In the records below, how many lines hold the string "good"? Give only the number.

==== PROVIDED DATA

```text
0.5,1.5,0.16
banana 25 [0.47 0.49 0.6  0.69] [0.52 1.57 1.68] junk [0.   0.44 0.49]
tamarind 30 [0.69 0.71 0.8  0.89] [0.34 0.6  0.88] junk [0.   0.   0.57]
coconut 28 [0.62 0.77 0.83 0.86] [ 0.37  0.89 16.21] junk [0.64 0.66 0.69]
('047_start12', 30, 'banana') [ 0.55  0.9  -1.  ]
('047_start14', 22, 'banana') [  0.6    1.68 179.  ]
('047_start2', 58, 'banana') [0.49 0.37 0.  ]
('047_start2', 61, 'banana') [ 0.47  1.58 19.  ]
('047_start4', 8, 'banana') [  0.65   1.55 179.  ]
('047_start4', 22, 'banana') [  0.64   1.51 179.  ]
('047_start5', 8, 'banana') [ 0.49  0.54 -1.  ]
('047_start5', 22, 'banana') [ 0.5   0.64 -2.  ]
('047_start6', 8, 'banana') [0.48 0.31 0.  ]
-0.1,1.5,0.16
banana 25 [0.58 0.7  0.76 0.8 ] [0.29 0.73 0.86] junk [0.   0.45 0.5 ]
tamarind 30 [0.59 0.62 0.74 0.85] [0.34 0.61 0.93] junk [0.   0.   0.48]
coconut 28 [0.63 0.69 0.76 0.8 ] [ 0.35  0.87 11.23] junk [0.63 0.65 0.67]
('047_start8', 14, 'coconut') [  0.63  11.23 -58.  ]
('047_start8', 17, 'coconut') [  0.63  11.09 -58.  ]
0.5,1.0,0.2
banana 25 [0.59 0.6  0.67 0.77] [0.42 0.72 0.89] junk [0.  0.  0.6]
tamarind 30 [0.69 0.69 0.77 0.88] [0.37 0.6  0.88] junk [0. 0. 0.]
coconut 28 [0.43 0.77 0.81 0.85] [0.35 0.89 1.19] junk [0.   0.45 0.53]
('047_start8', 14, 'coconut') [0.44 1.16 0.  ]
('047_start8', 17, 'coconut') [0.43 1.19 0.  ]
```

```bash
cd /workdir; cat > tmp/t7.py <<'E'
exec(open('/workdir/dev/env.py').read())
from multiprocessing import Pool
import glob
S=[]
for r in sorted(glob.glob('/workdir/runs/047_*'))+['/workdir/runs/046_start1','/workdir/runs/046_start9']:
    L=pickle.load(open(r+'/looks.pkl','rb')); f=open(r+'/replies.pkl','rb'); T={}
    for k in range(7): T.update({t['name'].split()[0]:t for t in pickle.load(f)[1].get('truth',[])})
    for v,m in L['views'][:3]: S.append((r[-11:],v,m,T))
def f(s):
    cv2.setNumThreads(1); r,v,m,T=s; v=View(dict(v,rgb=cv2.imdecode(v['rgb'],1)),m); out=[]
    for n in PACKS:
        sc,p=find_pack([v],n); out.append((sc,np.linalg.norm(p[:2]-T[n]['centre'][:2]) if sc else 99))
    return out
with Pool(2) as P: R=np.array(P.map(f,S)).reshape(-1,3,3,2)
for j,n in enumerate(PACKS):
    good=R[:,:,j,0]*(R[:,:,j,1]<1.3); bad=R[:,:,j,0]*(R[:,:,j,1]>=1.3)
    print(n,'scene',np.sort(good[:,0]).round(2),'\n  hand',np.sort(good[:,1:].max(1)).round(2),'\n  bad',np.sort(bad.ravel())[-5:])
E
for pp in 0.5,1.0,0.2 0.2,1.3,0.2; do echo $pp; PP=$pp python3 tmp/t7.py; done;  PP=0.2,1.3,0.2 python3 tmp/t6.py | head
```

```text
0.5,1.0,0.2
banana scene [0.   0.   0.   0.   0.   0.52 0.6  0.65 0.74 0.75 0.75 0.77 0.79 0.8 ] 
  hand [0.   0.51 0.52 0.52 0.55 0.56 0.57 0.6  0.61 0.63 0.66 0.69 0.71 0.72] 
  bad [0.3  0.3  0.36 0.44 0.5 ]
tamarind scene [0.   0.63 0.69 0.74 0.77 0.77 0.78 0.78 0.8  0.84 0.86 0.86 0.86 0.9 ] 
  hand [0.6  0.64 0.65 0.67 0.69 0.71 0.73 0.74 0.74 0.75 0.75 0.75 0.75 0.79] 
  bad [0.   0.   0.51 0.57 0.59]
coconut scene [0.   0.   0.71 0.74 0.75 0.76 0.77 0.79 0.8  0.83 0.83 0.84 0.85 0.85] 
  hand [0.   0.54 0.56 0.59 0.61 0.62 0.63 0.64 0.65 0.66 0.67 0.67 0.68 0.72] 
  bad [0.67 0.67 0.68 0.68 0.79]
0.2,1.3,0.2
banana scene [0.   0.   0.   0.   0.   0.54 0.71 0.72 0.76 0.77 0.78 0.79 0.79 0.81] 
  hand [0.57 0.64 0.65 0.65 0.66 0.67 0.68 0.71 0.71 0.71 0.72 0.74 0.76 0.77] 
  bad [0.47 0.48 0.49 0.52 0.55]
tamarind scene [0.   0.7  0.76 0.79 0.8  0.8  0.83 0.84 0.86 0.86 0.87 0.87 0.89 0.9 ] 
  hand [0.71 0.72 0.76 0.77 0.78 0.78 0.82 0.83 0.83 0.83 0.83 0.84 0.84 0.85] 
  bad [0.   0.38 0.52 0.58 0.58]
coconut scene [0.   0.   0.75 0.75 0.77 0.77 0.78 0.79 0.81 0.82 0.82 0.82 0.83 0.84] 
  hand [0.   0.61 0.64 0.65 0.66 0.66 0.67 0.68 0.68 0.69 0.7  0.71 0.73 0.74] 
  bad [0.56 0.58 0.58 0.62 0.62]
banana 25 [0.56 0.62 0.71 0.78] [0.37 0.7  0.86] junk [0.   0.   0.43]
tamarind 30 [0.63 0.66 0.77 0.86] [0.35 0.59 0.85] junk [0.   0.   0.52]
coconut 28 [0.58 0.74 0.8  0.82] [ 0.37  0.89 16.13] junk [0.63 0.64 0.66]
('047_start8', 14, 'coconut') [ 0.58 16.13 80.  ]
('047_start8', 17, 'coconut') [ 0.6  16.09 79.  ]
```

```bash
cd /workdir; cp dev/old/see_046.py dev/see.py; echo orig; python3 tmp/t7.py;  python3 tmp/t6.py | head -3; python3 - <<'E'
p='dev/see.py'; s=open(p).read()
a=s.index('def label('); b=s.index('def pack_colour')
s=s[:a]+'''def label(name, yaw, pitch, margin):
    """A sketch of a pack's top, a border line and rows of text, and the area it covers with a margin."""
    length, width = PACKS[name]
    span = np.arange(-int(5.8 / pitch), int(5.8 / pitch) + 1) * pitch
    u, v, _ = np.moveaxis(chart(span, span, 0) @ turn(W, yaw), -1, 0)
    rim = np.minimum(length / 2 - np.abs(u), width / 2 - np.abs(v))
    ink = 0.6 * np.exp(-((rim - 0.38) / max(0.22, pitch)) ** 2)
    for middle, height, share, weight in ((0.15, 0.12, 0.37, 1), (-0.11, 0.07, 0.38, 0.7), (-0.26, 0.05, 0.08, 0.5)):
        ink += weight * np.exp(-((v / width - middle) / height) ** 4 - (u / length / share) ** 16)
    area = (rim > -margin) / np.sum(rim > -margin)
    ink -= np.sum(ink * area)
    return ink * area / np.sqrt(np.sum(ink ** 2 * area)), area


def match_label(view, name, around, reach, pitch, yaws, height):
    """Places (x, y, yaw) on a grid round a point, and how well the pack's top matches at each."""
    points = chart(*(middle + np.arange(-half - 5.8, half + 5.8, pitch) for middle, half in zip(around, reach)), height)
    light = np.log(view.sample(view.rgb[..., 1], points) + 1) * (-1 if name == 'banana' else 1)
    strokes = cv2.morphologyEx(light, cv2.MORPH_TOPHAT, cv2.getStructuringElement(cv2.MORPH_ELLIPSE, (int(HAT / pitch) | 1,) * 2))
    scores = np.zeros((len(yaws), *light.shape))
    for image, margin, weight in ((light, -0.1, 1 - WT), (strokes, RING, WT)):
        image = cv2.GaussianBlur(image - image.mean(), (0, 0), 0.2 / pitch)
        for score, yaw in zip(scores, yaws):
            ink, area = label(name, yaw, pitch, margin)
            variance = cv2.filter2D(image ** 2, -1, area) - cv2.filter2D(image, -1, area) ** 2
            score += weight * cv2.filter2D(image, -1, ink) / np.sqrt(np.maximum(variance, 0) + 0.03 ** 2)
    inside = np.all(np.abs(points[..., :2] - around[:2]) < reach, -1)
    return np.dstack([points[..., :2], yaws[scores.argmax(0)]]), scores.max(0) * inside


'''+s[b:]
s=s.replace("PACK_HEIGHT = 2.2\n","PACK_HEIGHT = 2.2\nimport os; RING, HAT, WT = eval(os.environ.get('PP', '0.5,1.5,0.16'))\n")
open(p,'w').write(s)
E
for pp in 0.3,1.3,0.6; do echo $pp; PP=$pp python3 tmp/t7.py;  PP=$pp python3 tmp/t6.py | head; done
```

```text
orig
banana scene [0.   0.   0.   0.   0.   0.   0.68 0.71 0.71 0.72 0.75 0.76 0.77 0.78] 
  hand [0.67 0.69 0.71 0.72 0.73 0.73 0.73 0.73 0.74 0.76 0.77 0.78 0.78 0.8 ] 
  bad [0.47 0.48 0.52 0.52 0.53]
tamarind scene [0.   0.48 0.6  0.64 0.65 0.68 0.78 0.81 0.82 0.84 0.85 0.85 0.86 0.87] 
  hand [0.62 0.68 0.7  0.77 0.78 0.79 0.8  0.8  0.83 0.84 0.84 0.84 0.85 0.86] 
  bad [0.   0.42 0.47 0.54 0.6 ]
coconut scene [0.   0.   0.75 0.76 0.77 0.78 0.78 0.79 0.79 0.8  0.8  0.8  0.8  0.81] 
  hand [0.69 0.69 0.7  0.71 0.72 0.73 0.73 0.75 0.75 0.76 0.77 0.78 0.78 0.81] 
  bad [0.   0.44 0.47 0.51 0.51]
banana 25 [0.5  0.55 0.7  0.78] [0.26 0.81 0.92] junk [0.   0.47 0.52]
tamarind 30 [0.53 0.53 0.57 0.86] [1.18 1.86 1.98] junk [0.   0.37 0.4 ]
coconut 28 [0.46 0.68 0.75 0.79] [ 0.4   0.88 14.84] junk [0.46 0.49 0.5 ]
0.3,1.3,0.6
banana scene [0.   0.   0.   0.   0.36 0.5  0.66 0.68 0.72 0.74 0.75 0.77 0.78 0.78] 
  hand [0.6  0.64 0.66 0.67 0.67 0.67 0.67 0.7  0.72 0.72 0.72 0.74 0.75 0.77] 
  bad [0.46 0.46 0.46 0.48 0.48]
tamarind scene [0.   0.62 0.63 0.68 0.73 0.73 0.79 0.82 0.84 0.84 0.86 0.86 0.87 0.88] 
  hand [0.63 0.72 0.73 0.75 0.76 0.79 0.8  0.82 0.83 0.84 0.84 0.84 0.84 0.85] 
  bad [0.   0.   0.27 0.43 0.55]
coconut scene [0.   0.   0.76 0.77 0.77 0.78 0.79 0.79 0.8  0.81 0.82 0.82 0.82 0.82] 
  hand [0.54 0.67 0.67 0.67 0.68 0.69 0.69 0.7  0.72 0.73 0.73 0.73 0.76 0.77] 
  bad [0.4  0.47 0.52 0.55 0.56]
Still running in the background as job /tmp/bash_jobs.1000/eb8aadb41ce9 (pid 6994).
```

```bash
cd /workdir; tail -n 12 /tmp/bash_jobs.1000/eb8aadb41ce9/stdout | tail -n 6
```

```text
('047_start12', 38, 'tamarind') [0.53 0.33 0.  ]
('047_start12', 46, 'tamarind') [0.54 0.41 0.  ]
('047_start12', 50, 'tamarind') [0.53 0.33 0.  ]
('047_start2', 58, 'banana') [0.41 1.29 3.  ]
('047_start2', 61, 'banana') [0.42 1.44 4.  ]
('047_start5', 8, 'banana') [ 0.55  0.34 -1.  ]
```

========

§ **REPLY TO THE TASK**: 2